Sunday 30 March 2014

MLE in LC 10

MLE in LC 10

What does a Modern Learning Environment look like in LC10?

Firstly ICT is used seemlessly for mostly skills and drills, blogging and creating in a digital way. Our class blog connects the families and friends of the children as well as classrooms from around the world. 

Children are not in prearranged seating plans unless they have made poor choices with their learning or behaviour.  Children are allowed to sit where they like and with who they like as they can work more collaboratively bouncing ideas off one another or quietly asking for help from experts. 

Today we trialled sitting in the cupboards!!! They loved it and not a whisper could be heard. This will be an option, but in the meantime I'd like everyone to experience sitting out there so they can become more self aware learner and knowing what works for them.

We've been using a pair of ear muffs for several weeks now and have a group of 9-12 learners who prefer this learning style. Using 5 minute intervals allows children to have this opportunity.

Last week after sending children out for a brain break during writing and watching who was following instructions, getting back on with their work quickly and not mucking around those children enjoyed a brain break (quick jog around the field) without the teacher (or doing brain break exercises on YouTube).  While the others that need more scaffolding/direction/guidance/watching stayed with me for a more directed and structured brain break.  Today I sent out each writing group out in turns, this worked wonderfully! 
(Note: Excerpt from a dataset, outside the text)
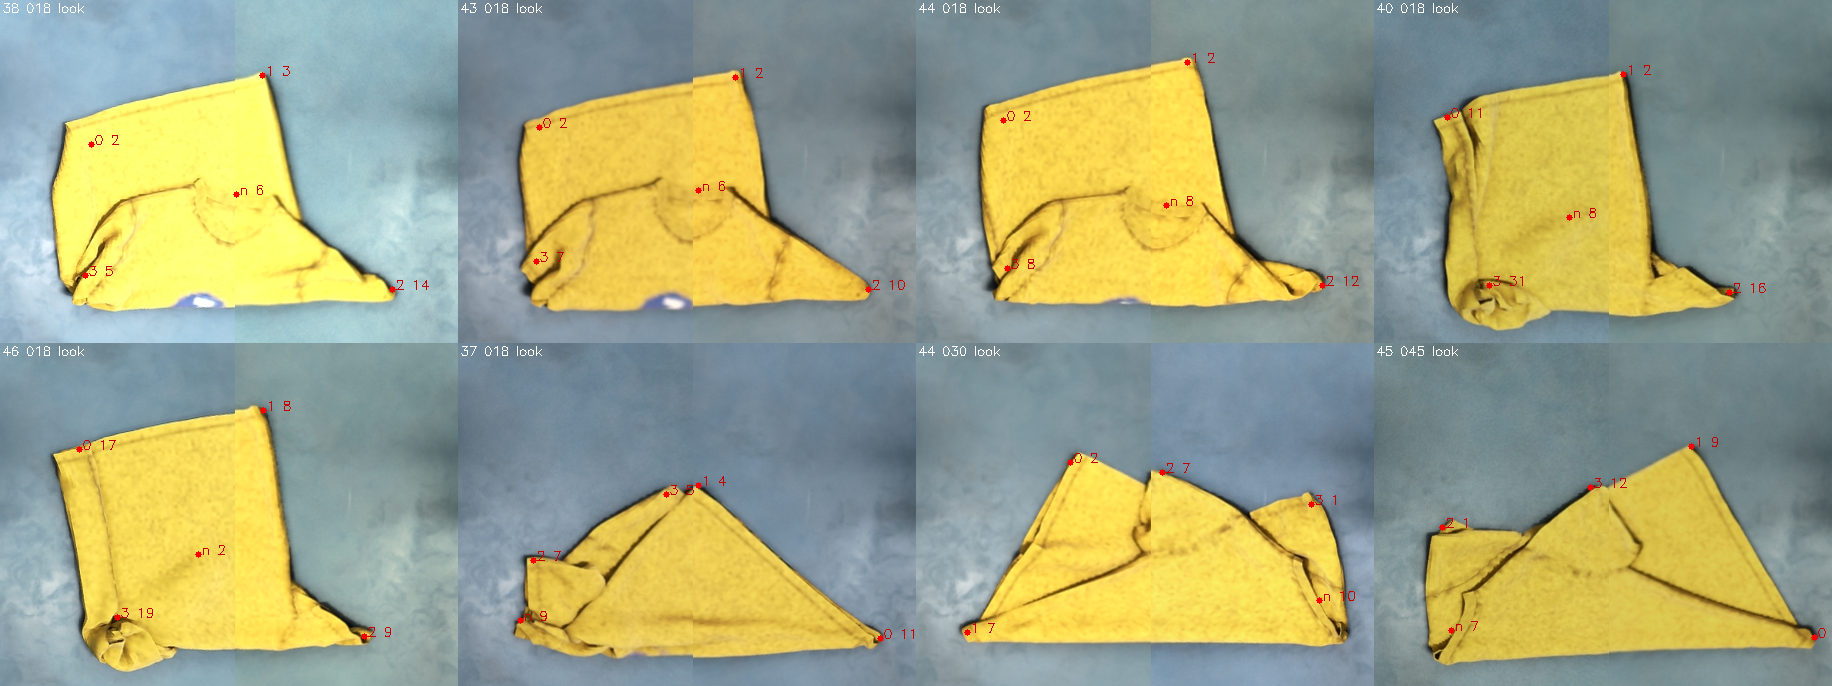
I was using BACH music (ewwww what's this the kids asked lol) during writing time, but I have found I'm sitting quite close to the player and it was used initially for a behaviour management strategy of keeping the noise down.
AND... Finally the furniture.  I have taken my teachers desk out of the class not only to make more room but it seems to be an eternal dumping ground for me. 

Table arrangements are in a purposeful way I promise! Having children sitting in small groups and  sitting by themselves lets children work to their strength. Using clipboards, standing or writing on their tummies again let children fidget and move. 


Sunday 16 March 2014

Writing grouping

How am I catering for my target kids at writing?

Having a ahha! Moment in the shower, as you do, I wanted to expose the lower ability children to quality pieces of writing. In comes mixed ability groupings. How exciting! 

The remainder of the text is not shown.